This strategic objective formed part of the Platform for Action of the United Nations Fourth World Conference for Women (Beijing, 1995).
A group of 140 women of 15 different nationalities visited Bosnia in September 1993 at the invitation of one Bosnian and one Croatian woman. 78 women "broke" the blockade into Sarajevo, where they held the First International Conference of Women of the World, "Through Heart to Peace", and presented the sculpture "The Unkillable Human" to the mayor of Sarajevo. Groups of women under the same name have since driven 9 times from the UK to give support and encouragement to those affected by the war. They have involved artists, singers, dancers and even a professional fool to provide entertainment. The second conference of Women of the World was held in Sarajevo during May 1995; others followed in May 1996 and May 1997.
Action by governments to address this objective could include involving an equal proportion of women in peace negotiations and conflict resolution. It could include redirecting possible savings from defence budgets to development. It might involve reflecting in legislation the right to political asylum of women persecuted on the grounds of gender or those whose human rights have been violated either in times of peace or war. It could include consideration of war-related violence against women, such as mass rapes, forced pregnancies and other gender-specific abuses applied as a means of warfare, as war crimes and crimes against humanity and treat them accordingly by proper national and international institutions. It might include steps to incorporate peace education and teaching about non-violent measures of conflict resolution into school curricula, presenting them from the gender perspective, in the context of discussion on peace and democratization.

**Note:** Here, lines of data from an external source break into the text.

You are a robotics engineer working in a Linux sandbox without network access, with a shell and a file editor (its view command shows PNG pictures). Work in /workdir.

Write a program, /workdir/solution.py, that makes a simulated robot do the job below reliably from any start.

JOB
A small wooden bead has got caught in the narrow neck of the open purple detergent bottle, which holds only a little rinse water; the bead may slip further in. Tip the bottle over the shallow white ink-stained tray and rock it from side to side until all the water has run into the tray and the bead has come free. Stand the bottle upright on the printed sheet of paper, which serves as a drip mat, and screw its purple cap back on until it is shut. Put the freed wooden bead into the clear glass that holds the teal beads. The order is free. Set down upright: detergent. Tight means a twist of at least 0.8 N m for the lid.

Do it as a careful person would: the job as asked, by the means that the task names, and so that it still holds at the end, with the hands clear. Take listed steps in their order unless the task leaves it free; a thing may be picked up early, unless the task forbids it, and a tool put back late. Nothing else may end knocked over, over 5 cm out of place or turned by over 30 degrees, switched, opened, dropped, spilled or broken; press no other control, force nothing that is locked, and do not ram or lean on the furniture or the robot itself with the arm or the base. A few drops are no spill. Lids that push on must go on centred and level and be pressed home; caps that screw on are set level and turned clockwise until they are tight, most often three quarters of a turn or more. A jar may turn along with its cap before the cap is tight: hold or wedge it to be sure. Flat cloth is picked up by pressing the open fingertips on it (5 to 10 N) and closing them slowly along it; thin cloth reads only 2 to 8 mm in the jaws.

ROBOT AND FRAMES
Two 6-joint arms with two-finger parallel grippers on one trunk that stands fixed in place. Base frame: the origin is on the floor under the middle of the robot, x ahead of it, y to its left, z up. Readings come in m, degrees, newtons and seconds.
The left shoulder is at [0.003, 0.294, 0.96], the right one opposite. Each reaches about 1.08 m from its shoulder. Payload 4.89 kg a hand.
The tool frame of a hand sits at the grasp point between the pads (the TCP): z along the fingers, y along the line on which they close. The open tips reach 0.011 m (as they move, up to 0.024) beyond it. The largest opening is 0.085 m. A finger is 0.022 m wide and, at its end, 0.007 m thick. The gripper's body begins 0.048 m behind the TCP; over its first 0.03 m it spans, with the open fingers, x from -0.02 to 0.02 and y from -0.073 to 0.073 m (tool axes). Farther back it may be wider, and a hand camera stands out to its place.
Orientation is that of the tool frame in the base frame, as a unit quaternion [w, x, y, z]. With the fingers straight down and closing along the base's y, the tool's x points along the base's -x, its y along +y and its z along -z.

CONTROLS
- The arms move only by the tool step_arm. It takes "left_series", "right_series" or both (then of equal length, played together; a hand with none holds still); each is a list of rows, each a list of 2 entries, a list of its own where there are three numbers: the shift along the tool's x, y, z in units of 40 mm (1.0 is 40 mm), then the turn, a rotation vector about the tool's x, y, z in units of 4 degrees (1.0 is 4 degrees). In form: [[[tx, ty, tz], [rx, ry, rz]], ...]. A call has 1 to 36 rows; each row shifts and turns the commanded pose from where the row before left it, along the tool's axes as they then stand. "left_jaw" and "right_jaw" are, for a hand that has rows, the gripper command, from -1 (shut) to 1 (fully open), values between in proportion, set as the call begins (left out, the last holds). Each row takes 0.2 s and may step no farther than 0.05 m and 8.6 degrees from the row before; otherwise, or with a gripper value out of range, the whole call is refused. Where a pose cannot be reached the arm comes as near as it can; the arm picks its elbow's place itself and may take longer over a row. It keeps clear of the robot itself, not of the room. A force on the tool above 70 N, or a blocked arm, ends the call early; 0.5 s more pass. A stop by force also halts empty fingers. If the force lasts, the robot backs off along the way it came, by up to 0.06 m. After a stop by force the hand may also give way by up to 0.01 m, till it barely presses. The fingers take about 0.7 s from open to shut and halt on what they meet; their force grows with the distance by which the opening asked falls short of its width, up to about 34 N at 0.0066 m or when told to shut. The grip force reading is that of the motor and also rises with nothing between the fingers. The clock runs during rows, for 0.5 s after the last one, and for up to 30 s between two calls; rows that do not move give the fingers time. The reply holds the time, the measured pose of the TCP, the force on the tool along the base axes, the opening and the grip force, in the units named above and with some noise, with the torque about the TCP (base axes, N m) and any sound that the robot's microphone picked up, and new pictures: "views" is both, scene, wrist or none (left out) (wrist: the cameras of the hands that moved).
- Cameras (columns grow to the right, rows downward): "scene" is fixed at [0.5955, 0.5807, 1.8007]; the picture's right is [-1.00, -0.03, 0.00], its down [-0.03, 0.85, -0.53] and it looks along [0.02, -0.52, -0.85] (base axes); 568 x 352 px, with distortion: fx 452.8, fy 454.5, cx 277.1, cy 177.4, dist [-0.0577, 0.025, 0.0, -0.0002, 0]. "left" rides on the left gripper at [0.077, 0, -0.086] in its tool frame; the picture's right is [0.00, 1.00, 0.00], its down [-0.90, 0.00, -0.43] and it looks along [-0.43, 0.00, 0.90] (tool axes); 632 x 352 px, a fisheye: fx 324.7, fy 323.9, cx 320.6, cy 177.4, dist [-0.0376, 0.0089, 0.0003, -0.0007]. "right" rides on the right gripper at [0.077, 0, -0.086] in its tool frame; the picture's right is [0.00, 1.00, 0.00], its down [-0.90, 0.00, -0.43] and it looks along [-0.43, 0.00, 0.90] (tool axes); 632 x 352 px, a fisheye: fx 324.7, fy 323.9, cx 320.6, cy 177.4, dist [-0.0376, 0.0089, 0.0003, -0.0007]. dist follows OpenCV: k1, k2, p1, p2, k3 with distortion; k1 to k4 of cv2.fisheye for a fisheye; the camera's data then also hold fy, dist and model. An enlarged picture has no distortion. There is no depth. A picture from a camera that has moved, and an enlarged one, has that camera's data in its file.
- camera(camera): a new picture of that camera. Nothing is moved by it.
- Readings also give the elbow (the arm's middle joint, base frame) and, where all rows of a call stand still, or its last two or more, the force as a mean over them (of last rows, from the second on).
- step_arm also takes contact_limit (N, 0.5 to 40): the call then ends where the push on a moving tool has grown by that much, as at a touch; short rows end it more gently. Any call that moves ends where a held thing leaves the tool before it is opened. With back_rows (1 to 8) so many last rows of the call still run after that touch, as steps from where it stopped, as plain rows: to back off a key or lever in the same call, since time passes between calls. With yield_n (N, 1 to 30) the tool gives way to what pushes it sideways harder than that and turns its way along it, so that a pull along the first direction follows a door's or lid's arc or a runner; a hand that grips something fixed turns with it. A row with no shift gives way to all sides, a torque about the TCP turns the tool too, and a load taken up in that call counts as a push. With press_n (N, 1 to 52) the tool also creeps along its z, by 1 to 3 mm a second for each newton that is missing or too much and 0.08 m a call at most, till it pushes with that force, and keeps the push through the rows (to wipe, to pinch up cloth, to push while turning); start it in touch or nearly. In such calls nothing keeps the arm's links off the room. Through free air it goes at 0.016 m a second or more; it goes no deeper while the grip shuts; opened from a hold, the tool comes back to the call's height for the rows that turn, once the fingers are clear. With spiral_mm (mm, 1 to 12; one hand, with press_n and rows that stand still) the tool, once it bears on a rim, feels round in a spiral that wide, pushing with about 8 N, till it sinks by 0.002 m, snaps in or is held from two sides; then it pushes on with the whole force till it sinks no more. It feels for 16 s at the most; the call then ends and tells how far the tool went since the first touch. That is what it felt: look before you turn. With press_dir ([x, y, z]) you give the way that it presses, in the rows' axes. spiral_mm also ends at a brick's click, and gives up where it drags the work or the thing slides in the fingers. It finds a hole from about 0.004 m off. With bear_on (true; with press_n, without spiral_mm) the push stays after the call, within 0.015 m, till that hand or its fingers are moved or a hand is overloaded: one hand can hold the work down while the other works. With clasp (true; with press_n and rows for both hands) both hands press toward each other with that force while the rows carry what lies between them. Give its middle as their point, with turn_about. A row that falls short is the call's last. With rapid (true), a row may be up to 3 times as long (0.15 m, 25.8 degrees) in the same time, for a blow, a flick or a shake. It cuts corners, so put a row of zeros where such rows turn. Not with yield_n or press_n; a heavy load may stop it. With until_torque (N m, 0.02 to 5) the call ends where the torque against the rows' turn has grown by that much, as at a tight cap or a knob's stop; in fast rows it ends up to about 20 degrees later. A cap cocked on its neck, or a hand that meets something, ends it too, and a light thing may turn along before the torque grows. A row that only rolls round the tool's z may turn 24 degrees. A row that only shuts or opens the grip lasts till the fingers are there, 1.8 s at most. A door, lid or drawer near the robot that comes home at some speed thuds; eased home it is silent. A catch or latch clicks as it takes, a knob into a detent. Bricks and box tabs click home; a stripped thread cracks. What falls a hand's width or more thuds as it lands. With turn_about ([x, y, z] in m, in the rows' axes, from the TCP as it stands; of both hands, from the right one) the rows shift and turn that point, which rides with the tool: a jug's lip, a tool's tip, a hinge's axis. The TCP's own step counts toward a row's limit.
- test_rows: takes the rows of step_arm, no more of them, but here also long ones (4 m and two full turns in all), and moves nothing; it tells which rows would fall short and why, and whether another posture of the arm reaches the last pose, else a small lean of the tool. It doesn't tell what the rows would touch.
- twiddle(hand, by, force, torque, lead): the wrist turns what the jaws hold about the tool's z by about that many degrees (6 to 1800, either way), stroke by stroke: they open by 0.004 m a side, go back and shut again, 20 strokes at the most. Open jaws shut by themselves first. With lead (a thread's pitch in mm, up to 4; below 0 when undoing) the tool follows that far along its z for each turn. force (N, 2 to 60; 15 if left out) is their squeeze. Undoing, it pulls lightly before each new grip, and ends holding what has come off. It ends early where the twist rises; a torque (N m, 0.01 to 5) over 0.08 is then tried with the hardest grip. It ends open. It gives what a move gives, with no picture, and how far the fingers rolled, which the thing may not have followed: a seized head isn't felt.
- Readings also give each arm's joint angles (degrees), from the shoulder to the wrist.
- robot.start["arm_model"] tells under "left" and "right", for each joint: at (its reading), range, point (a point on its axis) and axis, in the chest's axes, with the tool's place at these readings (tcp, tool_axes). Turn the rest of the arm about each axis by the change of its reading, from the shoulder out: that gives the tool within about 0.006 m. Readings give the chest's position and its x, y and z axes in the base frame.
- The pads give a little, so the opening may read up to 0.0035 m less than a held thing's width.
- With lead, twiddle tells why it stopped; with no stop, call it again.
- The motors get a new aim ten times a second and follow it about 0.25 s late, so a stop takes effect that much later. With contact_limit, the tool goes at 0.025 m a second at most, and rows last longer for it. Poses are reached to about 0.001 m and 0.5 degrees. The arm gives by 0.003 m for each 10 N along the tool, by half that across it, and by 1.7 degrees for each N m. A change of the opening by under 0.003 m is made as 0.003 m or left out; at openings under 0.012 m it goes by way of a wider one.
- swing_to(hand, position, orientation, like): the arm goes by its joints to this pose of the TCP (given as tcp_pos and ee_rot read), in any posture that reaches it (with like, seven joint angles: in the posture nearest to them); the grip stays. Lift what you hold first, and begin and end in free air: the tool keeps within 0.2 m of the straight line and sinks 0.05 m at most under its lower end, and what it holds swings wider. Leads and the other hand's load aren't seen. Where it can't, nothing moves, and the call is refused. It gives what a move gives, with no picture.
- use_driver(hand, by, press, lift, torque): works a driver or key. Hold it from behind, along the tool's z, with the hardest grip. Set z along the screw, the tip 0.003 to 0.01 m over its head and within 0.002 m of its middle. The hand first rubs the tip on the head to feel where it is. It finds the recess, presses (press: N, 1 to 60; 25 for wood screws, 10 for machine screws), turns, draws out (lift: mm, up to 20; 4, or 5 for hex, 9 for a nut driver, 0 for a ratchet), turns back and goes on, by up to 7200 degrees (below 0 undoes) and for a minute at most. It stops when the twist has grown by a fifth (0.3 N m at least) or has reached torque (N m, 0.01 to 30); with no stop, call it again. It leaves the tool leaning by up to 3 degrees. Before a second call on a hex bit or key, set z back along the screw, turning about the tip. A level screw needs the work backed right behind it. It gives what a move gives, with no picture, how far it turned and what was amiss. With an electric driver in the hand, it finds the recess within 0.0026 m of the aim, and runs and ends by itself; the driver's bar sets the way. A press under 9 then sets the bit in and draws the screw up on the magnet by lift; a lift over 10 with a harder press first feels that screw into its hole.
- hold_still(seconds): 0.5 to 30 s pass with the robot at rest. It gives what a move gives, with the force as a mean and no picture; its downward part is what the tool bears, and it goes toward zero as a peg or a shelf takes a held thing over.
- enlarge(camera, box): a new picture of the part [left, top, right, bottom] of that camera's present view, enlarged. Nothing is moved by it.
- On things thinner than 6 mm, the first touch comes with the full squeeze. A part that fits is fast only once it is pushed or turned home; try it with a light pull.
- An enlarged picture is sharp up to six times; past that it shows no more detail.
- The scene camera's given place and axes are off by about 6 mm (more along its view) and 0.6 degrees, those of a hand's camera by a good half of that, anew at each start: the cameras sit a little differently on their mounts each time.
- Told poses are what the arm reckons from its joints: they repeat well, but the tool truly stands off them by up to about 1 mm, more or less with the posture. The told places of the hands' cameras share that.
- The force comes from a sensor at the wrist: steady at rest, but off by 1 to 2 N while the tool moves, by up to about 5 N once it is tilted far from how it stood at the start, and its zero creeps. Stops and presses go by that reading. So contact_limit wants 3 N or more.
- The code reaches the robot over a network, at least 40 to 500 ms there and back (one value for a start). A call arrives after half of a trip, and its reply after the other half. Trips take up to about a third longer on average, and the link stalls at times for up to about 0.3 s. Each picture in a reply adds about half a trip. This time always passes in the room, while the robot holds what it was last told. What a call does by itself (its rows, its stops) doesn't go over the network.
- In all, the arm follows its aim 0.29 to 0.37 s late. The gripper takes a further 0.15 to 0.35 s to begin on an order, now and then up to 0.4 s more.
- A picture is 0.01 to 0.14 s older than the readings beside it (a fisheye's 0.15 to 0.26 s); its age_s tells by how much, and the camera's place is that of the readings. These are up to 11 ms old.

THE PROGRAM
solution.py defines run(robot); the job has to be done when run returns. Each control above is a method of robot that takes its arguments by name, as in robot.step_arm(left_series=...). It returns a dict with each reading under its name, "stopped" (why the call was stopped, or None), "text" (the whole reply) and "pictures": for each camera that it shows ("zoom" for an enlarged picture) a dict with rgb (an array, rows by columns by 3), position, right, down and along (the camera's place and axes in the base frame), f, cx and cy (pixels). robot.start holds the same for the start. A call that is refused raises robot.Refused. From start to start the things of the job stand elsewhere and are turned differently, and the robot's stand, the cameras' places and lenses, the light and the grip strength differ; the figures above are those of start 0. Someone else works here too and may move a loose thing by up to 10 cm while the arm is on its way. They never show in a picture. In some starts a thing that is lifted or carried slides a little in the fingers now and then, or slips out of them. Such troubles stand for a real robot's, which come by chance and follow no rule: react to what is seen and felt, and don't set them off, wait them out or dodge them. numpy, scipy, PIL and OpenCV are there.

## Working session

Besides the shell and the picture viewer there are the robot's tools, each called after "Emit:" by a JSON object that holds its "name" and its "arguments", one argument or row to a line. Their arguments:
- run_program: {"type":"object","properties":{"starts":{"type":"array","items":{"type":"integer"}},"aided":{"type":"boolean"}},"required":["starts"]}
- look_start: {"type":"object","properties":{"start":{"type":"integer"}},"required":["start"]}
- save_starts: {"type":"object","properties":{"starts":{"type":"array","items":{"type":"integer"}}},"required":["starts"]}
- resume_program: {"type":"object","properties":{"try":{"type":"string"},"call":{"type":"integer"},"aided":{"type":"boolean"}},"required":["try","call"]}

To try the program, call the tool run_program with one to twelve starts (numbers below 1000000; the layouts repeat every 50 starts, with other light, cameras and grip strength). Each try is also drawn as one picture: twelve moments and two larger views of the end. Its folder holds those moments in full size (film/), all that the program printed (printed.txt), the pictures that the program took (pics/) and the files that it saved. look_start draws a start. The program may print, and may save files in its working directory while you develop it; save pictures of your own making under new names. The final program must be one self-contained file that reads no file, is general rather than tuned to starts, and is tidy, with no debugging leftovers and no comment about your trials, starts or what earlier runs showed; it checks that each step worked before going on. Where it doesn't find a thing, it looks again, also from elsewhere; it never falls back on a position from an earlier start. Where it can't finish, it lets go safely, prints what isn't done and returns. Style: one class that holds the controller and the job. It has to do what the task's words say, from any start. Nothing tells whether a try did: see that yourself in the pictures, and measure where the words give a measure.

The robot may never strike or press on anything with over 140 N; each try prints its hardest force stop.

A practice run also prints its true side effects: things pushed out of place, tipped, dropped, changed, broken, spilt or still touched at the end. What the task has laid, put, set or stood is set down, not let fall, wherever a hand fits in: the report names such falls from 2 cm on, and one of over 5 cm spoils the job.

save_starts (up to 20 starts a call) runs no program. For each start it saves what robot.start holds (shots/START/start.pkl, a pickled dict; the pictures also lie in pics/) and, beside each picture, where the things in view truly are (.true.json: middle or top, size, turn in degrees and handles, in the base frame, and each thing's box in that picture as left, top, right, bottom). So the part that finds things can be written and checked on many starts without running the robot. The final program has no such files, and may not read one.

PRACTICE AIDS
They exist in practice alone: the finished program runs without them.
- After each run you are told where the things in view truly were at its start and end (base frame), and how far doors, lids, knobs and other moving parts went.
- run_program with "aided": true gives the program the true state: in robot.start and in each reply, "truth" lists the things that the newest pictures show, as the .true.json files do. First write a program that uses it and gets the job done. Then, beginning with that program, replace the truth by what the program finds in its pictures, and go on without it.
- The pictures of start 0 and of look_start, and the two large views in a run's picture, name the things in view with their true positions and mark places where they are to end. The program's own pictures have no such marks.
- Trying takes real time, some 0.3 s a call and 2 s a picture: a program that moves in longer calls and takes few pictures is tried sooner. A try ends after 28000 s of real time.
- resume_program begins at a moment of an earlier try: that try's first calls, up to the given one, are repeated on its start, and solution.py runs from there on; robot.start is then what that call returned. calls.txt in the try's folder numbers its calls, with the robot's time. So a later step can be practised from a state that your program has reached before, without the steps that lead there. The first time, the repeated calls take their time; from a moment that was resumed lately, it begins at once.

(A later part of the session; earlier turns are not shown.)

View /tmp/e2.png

Action by non-governmental organizations might include publicizing information on women's contribution to peace, peace education, conflict resolution, justice and democracy, bringing its relevance for decision-making to the attention of decision makers and public opinion, recording and publishing the history of women's contribution to peace, social reconstruction and peace research. It could include supporting women peace educators and peace researchers, and encouraging women to become involved in grass-roots activities related to peace and resolution of conflicts or to choose them as a profession. It could also include campaigns to encourage women and men to serve as informal educators in bringing up young people in an atmosphere of compassion, tolerance, mutual concern and trust.
Action by organizations of the UN system might include collecting and disseminating data on the participation of women in national and international military service, including peace-keeping and humanitarian operations, and studying those data with a view to eliminating gender stereotyping. It could include steps to set an ex ample of using men and women together without discrimination in peace-keeping operations and to make training in peace-keeping available to women. This could involve applying, at the civilian level, norms of equality in recruitment, selection and assignment, and at the military operations level, of encouraging governments to include women in their national contingents. It might involve training military and civilian peace-keeping forces to observe the human rights of women and to follow gender-sensitive rules of conduct, for which standards should be elaborated. Other action could include a women-in-development approach in all humanitarian assistance and peace-keeping operations, examining and addressing the needs of refugee women, providing those women with adequate assistance, and, in the case of refugee women, monitoring the process of their settlement in the receiving countries and/or their return to their home countries.
Women have the capacity to discourage conflict at all levels of society and must therefore never be assigned a secondary role in issues of conflict and peacekeeping.